TAPED to the window is a notice inviting all the town's young men to join the military struggle. Essential attributes, it says, are "a readiness to make the supreme sacrifice" and "the will to liberate our people from dictatorial oppression".
Three and a half months after its occupation by Zairean rebels, however there is little sign of military activity in Goma.
Bombing raids on nearby Bukavu and other parts of eastern Zaire have reignited fears of a government campaign against civilian targets, But among Goma's inhabitants, belief in the rebels' ability to win this war have not been shaken.
Yesterday thousands of residents fled Bukavu after at least 21 people were killed in raids by government warplanes on three rebel held centres. Aid workers reported panic-stricken residents fleeing for safer areas outside the city. Some 500 had fled Bukavu on Monday.
Nevertheless, the government's counter-offensive, billed last month as "total and devastating", has failed to halt the rebel advance. The real fighting is now taking place far to the west deep in the equatorial rain forest.
Since launching their campaign last October, the rebels have taken over a huge swathe of eastern Zaire and renamed it the Democratic Republic of Congo. Not a week passes without the capture of a town or strategic junction.
Led by long-time revolutionary Mr Laurent Kabila, the ADFL the Alliance of Democratic Forces for the Liberation of Congo-Zaire, has enjoyed astounding success. With the exception of a couple of battles at the start of the war the Zairean army (FAZ) has hardly bothered to engage the rebels. Instead, the government's demoralised troops have retreated, raping and looting on their way.
"It is not so much that the rebels have succeeded," a western diplomat in the region says. "It's more a question of the FAZ having failed. They're without logistics, training and a will to fight. Even the mercenaries hired by the government have taken a beating."
Suggestions that the rebels' success can only have been achieved with the backing of Rwanda and Uganda are denied by the ADFL and by Zaire's eastern neighbours. Western diplomats in the Rwandan capital, Kigali, insist there is no evidence of direct involvement "by either country.
Some, however, concede that Rwanda might be providing the rebels with military instructors. Sources inside Zaire indicate the ADFL's officer cadre is being trained at a camp inside Uganda.
"We are doing this on our own," says an ADFL spokesman, Mr Raphael Ghenda, seated in his office in central Goma. "The arms we have were left behind by the fleeing Zairean army. I can't say where we bought our uniforms, but we have used the riches of the region to support our struggle."
So brazen has the rebel thrust become that Mr Kabila has given Zaire's President Mobutu Sese Seko until February 21st to resign. If he does not, the rebel leader says he will march his men right across the country and into the capital, Kinshasa.
"There's quite a lot of propaganda with this regime," an aid worker in Goma says, "but, so far, everything they've said has come true. If they say they're going to take a town, they take it. In fact, that's part of their strategy to announce their next step and wait for the FAZ to flee."
The rebels' next objective is Kisangani, Zaire's third-largest city and headquarters of the government's flagging counter-offensive. Strategically located at the head-waters of the country's most significant artery, the Zaire river, Kisangani is viewed as key to control of the sprawling interior.

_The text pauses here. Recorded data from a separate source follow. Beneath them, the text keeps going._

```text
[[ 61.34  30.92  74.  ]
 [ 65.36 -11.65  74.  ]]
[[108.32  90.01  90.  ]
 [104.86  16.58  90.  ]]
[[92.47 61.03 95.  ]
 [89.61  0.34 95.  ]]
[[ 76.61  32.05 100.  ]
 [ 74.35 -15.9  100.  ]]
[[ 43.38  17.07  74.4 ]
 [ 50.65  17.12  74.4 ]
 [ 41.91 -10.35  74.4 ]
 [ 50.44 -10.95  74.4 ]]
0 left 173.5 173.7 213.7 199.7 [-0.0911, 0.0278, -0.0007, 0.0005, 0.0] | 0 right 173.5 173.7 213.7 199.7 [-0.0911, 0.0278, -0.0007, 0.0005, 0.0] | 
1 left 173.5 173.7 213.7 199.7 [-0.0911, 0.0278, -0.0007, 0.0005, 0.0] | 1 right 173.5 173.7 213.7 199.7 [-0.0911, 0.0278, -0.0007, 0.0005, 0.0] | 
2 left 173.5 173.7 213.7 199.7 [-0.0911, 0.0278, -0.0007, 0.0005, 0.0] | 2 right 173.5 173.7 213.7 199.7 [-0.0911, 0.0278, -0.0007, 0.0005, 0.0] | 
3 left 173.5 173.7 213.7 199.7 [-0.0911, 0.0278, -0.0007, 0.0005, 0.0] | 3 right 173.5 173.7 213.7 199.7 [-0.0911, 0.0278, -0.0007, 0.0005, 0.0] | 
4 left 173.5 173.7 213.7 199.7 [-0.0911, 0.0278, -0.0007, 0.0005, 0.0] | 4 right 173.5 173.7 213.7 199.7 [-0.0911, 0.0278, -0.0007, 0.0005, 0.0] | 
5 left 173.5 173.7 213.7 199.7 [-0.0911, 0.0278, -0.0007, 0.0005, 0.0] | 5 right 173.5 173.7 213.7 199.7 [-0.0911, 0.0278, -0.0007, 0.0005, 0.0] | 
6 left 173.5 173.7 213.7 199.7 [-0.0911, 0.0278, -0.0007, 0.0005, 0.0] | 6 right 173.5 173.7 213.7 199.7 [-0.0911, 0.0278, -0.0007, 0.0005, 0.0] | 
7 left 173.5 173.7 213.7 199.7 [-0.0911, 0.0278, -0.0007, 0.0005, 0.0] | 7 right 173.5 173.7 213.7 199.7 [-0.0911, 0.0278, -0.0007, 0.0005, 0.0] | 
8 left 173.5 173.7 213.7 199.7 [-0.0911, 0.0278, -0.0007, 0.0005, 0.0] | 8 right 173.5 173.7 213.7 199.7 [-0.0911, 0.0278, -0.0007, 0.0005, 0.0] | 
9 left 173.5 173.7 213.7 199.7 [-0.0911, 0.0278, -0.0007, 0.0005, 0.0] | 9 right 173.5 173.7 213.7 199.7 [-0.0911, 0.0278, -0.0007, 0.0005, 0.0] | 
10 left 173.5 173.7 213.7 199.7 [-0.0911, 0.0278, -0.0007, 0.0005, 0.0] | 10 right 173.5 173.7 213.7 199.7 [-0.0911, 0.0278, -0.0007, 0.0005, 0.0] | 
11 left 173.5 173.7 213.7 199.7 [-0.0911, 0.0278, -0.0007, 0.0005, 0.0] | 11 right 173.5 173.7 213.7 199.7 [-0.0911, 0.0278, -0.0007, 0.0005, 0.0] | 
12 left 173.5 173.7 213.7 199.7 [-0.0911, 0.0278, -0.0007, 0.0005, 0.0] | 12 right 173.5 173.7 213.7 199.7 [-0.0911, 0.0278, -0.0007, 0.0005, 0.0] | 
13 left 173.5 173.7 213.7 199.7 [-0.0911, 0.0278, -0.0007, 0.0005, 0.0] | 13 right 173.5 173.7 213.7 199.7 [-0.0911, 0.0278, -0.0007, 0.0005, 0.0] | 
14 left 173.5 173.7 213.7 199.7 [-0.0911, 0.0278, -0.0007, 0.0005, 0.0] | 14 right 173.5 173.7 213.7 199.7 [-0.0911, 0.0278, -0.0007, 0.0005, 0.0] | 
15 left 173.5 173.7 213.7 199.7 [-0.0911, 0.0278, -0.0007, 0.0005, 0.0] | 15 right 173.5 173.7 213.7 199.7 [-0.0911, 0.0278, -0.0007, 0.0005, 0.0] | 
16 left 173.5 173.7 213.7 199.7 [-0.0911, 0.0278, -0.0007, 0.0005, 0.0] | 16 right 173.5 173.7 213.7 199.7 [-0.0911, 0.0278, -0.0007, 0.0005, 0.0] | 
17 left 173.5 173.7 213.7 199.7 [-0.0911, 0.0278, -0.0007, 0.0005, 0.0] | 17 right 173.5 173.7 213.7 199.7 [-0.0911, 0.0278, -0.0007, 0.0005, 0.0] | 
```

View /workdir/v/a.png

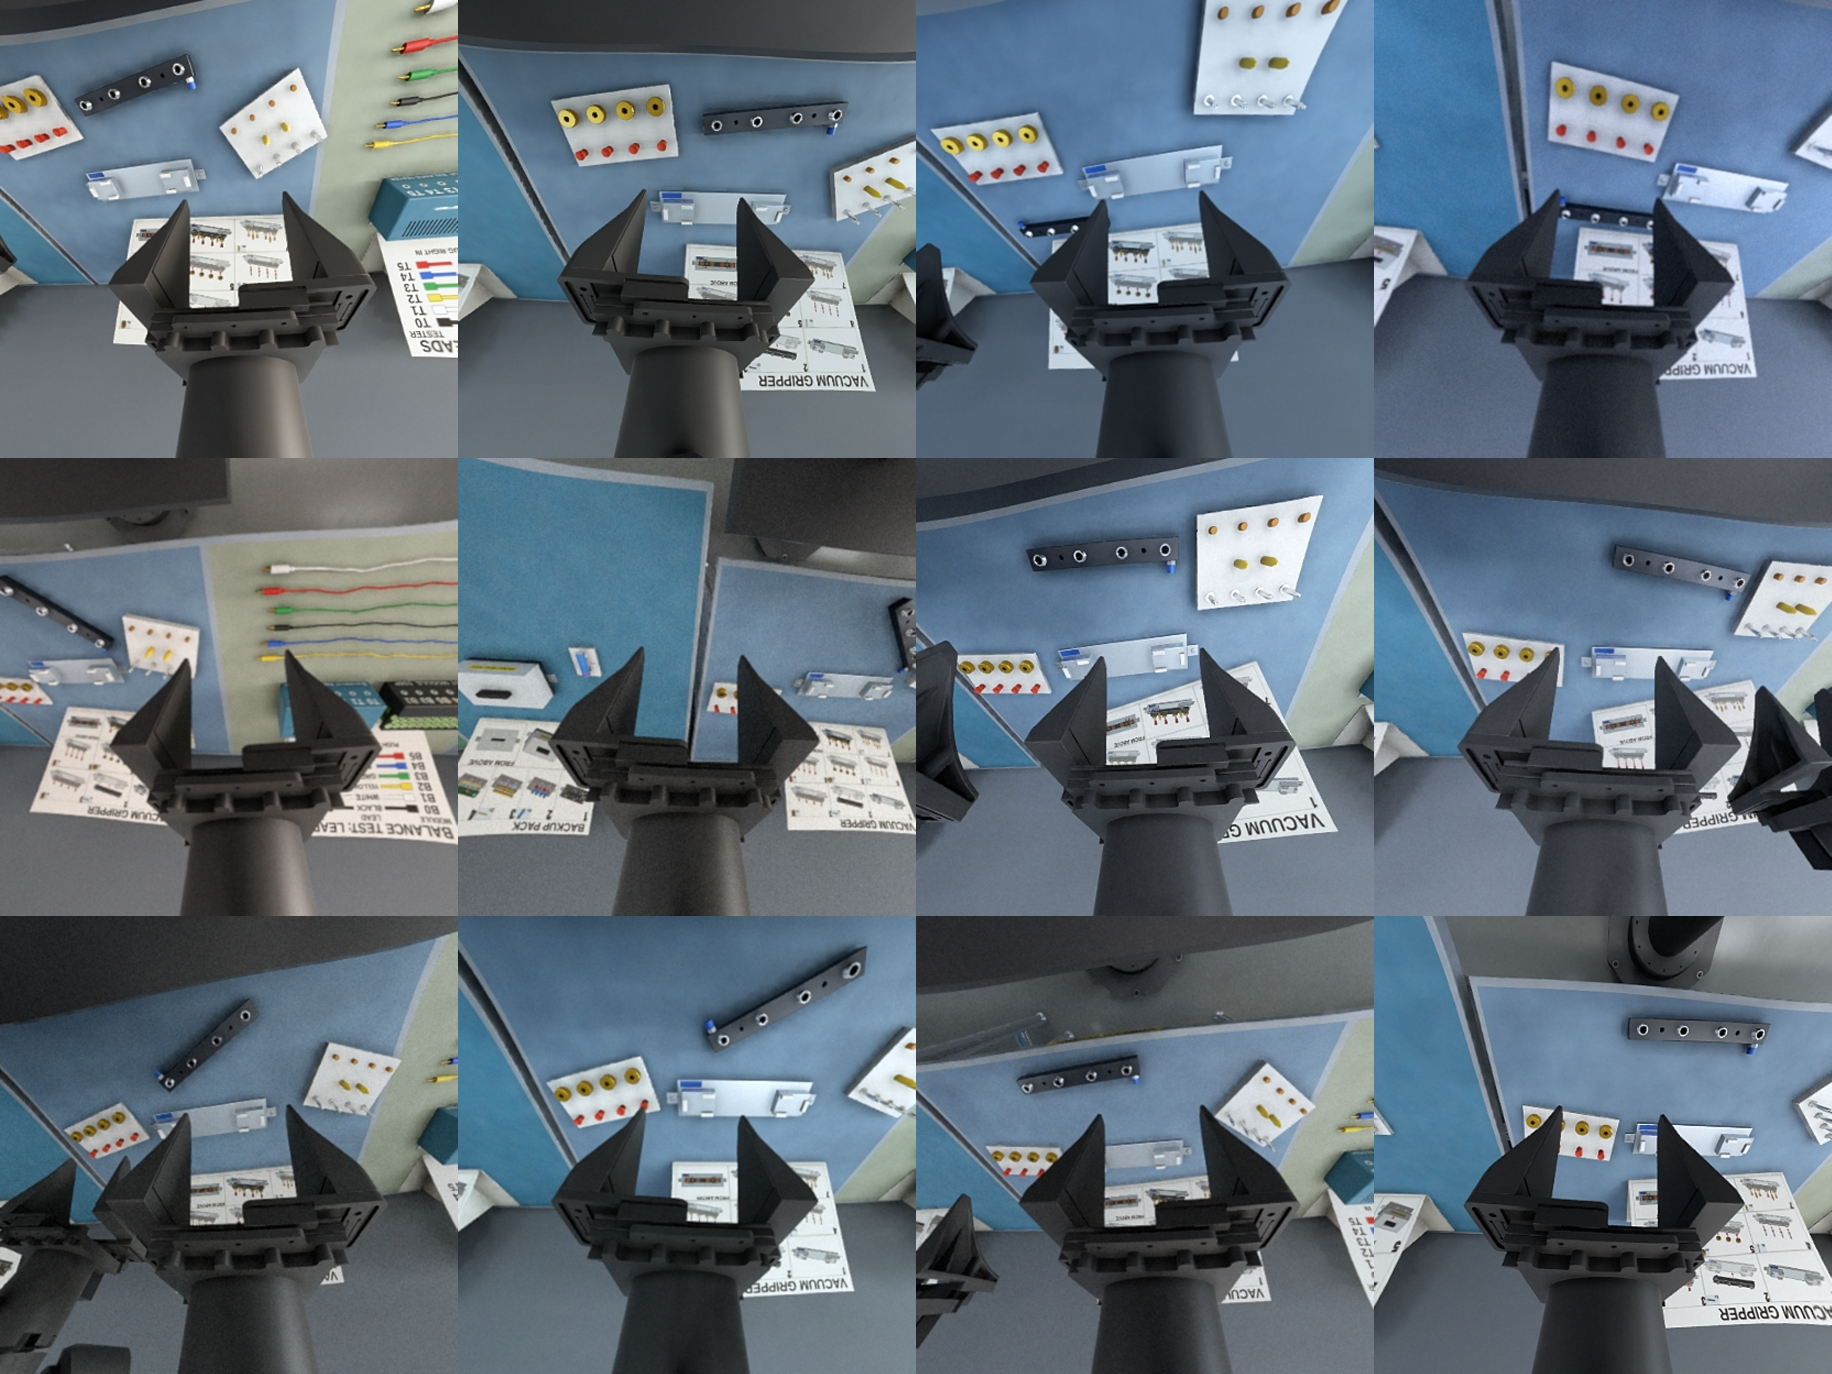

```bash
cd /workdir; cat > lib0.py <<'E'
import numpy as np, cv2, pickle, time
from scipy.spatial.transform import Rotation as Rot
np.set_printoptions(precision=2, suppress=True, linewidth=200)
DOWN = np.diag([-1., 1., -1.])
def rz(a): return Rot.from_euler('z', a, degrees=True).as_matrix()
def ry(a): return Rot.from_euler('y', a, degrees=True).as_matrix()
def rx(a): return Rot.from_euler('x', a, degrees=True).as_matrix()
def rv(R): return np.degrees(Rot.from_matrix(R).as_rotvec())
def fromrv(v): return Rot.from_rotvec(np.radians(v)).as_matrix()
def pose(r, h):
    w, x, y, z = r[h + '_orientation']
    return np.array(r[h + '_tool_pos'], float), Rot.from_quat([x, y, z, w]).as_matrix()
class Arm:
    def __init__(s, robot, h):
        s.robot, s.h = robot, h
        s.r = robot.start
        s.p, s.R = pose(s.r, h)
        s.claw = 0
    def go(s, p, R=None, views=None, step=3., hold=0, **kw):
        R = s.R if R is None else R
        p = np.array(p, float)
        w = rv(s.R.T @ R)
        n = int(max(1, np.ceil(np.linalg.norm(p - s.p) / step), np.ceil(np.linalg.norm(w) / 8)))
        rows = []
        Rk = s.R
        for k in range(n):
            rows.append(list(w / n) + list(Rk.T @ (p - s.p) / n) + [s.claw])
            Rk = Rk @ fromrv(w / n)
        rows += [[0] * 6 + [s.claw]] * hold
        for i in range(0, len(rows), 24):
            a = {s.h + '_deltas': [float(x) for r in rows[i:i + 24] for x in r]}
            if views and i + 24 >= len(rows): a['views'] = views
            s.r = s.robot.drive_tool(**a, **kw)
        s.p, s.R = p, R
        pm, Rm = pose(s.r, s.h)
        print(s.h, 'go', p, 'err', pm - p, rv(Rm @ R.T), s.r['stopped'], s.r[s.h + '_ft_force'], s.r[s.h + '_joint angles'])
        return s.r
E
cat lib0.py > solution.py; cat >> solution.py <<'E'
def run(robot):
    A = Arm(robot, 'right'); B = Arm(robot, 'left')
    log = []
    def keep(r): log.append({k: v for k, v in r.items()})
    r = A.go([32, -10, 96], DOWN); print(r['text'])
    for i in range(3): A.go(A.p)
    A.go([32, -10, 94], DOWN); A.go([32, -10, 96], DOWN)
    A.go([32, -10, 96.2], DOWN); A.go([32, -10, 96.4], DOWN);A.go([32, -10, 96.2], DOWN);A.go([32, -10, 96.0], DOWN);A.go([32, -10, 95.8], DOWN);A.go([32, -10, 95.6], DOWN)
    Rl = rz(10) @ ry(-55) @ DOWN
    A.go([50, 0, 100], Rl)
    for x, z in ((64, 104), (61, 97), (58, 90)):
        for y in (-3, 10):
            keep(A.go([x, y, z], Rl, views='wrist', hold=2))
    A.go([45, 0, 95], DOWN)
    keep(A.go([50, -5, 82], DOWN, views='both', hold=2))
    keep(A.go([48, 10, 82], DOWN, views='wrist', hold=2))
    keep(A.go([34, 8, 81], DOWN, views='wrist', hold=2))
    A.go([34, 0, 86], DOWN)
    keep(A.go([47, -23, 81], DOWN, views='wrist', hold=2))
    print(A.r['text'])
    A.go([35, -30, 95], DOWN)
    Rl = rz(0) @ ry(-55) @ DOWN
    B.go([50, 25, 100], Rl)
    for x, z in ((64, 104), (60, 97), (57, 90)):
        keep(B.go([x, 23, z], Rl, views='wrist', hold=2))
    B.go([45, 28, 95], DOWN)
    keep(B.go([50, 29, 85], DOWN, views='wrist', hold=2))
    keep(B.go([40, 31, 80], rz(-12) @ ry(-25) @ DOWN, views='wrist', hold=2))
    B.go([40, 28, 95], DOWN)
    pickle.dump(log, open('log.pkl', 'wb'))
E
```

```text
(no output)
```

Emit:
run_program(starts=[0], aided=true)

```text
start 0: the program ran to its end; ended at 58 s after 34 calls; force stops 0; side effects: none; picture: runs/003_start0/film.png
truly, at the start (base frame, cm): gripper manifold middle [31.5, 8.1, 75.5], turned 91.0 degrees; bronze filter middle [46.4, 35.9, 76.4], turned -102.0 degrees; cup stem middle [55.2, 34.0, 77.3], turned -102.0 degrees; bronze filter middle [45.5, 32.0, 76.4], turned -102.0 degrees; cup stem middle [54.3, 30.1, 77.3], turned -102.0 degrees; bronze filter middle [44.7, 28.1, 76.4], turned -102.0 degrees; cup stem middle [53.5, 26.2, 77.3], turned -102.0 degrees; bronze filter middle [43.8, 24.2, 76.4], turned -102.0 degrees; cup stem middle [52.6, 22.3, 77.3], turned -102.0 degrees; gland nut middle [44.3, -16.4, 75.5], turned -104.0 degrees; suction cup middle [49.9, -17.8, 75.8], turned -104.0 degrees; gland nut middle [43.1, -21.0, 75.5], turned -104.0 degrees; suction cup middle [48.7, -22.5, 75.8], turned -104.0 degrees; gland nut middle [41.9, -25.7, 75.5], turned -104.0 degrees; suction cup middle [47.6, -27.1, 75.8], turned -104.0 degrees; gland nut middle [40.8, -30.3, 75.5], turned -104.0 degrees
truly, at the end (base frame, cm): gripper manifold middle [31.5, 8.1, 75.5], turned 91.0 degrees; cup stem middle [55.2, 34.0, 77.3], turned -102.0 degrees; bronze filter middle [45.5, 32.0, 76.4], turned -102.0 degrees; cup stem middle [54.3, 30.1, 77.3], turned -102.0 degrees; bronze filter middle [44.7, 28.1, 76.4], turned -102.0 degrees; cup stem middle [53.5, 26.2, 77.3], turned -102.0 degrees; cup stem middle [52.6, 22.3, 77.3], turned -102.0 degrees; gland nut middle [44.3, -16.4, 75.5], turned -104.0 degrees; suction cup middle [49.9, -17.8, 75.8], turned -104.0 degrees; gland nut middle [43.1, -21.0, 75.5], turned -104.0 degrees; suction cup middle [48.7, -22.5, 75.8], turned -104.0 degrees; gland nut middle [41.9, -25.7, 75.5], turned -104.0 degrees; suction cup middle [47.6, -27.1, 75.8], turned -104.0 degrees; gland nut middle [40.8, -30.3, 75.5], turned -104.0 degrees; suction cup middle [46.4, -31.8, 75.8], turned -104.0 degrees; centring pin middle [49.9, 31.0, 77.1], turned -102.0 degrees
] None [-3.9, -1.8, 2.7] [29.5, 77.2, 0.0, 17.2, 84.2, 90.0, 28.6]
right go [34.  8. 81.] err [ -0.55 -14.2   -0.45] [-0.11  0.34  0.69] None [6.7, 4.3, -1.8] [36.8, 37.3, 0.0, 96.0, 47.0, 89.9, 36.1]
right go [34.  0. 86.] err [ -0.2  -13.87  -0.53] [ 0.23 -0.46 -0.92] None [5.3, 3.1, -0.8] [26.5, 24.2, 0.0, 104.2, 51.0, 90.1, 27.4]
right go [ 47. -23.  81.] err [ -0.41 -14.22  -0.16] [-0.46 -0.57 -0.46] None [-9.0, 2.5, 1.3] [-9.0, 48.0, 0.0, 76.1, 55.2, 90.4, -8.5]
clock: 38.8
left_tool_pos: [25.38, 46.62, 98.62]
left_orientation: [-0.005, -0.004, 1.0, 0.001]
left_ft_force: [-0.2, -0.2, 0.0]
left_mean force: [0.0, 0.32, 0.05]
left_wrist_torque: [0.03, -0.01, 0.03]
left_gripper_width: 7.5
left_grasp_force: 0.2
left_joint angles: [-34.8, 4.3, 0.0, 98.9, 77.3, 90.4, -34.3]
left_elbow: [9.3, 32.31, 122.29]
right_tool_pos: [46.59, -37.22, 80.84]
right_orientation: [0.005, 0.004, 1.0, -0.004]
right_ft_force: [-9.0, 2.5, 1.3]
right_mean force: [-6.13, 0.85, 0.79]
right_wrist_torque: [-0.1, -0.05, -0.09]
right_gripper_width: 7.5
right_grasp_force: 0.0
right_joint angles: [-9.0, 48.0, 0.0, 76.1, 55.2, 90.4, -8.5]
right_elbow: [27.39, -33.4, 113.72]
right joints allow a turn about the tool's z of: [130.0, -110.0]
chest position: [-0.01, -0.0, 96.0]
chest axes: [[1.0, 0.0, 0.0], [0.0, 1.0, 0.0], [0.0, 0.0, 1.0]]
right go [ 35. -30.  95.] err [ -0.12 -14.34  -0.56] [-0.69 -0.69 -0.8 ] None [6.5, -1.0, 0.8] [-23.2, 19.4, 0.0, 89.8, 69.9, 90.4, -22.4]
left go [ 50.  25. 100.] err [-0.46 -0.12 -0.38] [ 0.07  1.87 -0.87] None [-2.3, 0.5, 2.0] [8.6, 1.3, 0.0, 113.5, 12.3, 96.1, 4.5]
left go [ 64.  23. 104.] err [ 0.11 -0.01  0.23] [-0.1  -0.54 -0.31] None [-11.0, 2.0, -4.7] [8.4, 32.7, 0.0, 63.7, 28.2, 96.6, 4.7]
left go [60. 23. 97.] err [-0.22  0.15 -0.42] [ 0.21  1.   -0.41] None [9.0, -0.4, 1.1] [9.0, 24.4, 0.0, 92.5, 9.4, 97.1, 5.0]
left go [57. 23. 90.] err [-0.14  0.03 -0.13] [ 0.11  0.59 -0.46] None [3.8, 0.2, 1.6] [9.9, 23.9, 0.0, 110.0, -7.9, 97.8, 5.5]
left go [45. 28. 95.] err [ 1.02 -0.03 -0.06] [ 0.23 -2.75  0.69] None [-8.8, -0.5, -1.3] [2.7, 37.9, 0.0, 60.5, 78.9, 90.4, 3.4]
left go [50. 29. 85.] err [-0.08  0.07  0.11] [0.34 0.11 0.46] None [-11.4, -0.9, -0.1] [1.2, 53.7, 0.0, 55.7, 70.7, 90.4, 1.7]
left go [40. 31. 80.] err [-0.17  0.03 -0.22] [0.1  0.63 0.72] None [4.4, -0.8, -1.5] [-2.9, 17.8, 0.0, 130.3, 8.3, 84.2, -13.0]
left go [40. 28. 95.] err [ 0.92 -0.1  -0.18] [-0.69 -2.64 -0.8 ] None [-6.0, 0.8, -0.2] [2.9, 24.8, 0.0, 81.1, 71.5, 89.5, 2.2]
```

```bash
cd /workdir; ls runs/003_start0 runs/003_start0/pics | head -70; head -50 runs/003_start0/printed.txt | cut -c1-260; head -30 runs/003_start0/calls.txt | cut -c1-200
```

"The effect on the government of the rebels taking Kisangani would be devastating," says a high-ranking western diplomat in the region. "The negotiations will start if they reach Kisangani. They'll probably take the city by the end of this month."
What shape talks might take is difficult to envisage. Despite his precarious state of health after a cancer operation, Mr Mobutu (66) has vowed to crush the rebels by force.
For his part, Mr Kabila insists no negotiations can begin until the president stands down. Anxious to avoid a costly humanitarian crisis in Zaire - the almost inevitable fall-out of prolonged conflict in Africa's third-largest country - the United States has been actively engaged in mediating between the two sides.
One scenario is that ailing Mr Mobutu, an old Cold War ally, might be prevailed upon to take his plundered fortune and settle quietly in exile. This would leave the way open for Mr Kabila to make a deal with Zaire's legitimate opposition and form an interim government.
On one point most observers are in agreement: Mr Mobutu's star is in decline.